Single by Kate Smith with Ben Selvin Orchestra
- B-side: If I Have to Go on Without You
- Published: February 28, 1931 by Robbins Music Corp., Inc., New York
- Released: September 1931
- Recorded: August 17, 1931
- Studio: Columbia Records, 55 Fifth Avenue, New York City
- Genre: Pop music
- Length: 3:11
- Label: Columbia 2516-D
- Songwriter(s): Kate Smith
- Composer(s): Harry M. Woods
- Lyricist(s): Howard E. Johnson

= When the Moon Comes over the Mountain =

1931 song by Harry M. Woods and Howard Johnson

"When the Moon Comes Over the Mountain" is a popular song, published in 1931, and credited as written by Howard Johnson, Harry M. Woods, and Kate Smith. As Johnson is primarily known as a lyricist and Woods, when collaborating with lyricists, primarily wrote music, the actual apportionment of the credits would be likely to be music by Woods, lyrics by Johnson, and possibly some small contribution by Smith in order to give her a share of royalty income. The song had its copyright renewed in 1958. (Note: Under R209254 and others)

==In popular culture==
This song featured briefly, sung by Groucho Marx during the breakfast scene in the 1935 film A Night at the Opera when Groucho receives a visit from Police Sergeant Henderson.

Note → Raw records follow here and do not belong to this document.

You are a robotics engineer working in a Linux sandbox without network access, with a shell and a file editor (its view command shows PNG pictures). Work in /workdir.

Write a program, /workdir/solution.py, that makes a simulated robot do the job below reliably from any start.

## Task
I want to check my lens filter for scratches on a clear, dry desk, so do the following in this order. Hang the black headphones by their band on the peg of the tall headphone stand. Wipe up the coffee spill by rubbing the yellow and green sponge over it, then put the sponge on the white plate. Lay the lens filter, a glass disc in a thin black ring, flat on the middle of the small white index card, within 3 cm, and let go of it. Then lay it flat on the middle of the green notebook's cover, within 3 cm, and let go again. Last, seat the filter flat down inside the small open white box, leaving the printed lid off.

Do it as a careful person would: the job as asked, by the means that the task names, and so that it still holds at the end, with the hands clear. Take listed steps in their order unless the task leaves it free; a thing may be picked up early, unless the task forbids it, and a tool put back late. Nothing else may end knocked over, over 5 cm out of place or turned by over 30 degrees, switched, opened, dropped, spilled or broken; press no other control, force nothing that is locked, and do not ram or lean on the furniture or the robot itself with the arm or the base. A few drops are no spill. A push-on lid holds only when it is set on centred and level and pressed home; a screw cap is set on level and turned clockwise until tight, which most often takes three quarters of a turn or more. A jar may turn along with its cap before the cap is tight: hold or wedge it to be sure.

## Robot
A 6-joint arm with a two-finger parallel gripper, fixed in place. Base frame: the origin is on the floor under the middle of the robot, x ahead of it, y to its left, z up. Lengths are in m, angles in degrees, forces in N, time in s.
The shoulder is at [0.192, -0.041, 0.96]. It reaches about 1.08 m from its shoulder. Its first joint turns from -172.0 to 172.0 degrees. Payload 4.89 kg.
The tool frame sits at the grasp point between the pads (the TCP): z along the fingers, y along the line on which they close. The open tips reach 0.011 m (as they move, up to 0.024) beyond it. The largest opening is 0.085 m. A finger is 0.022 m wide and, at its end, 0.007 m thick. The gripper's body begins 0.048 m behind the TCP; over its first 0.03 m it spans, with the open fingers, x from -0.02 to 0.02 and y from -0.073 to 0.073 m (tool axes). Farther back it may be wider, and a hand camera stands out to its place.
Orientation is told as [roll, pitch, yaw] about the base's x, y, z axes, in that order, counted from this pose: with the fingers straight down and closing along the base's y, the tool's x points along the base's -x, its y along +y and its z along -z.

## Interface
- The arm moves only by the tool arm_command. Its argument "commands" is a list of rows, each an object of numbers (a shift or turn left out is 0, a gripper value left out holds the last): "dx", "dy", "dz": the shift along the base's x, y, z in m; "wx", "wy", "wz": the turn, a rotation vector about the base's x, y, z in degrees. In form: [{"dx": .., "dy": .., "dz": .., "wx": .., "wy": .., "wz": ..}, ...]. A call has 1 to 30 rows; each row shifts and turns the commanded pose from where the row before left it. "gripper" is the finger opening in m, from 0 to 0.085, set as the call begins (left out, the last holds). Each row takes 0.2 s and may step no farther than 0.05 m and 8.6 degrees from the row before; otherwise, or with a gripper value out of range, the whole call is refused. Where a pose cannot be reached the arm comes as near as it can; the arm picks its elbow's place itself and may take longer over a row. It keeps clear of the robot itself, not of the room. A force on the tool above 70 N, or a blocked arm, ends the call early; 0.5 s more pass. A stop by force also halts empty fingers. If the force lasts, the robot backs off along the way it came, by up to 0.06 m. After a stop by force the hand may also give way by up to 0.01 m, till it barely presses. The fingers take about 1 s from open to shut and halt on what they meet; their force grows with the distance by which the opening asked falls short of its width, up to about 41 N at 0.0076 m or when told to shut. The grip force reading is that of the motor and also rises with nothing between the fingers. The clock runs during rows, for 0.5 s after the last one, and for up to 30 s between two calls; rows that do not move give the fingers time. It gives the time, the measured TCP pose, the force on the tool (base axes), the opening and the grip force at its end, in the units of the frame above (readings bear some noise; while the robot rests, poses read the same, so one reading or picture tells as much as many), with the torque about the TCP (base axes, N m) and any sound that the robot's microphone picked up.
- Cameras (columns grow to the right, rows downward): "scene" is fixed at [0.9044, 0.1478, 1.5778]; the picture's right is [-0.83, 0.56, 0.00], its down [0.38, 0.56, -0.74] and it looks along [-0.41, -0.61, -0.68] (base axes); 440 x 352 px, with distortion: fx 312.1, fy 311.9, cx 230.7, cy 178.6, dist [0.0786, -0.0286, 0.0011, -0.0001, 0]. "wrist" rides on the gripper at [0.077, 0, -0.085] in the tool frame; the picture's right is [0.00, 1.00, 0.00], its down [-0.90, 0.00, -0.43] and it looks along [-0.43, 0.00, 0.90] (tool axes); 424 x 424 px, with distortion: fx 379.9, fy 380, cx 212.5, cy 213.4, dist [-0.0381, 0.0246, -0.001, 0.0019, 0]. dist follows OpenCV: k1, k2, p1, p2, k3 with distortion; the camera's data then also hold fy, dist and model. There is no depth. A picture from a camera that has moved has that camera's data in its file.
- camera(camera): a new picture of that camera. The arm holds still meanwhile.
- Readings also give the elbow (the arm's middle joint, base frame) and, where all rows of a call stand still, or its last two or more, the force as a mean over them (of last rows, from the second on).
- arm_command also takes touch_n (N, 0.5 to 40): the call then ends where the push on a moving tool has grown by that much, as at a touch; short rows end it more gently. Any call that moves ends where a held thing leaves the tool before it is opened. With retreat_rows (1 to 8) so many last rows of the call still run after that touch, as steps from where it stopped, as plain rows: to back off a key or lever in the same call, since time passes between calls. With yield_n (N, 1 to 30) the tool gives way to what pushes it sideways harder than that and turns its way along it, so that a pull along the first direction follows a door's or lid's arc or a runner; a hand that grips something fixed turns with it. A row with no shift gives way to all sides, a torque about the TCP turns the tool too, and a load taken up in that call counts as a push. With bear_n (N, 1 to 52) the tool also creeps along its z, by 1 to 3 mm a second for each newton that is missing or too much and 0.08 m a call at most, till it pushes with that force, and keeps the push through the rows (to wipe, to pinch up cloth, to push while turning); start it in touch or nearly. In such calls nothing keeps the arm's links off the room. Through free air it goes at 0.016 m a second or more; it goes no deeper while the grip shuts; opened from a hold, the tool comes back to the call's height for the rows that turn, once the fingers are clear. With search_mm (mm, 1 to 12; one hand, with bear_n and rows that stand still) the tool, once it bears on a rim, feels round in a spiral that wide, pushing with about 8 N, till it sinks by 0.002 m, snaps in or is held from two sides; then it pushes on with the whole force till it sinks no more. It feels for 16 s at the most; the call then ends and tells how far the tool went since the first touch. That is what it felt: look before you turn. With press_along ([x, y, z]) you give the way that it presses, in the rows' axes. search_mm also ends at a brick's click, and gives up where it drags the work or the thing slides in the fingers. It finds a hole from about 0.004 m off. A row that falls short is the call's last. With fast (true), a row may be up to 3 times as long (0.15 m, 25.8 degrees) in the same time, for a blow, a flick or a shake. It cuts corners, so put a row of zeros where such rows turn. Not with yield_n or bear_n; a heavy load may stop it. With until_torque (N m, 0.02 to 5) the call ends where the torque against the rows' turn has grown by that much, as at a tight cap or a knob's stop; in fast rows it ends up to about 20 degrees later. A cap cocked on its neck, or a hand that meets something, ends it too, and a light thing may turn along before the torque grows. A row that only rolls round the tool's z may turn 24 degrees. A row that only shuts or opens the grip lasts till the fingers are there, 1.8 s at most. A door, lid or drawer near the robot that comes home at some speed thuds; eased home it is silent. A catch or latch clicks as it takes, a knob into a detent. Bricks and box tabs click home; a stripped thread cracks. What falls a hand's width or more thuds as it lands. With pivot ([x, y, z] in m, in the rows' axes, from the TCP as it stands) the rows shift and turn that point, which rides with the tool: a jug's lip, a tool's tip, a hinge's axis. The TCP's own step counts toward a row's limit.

In typical Groucho humour Groucho sings the words "When the moon comes over the mountain - and the mountain comes over the moon" just as Henderson enters the room!

In the Three Stooges film short "Dizzy Doctors" from 1937 Moe Howard gets on a PA system and says "Hello everybody, we just brought the moon over the mountain." in reference to this song.

This is the song that Kate Smith sang for King George VI and Queen Elizabeth when they visited the White House in 1939.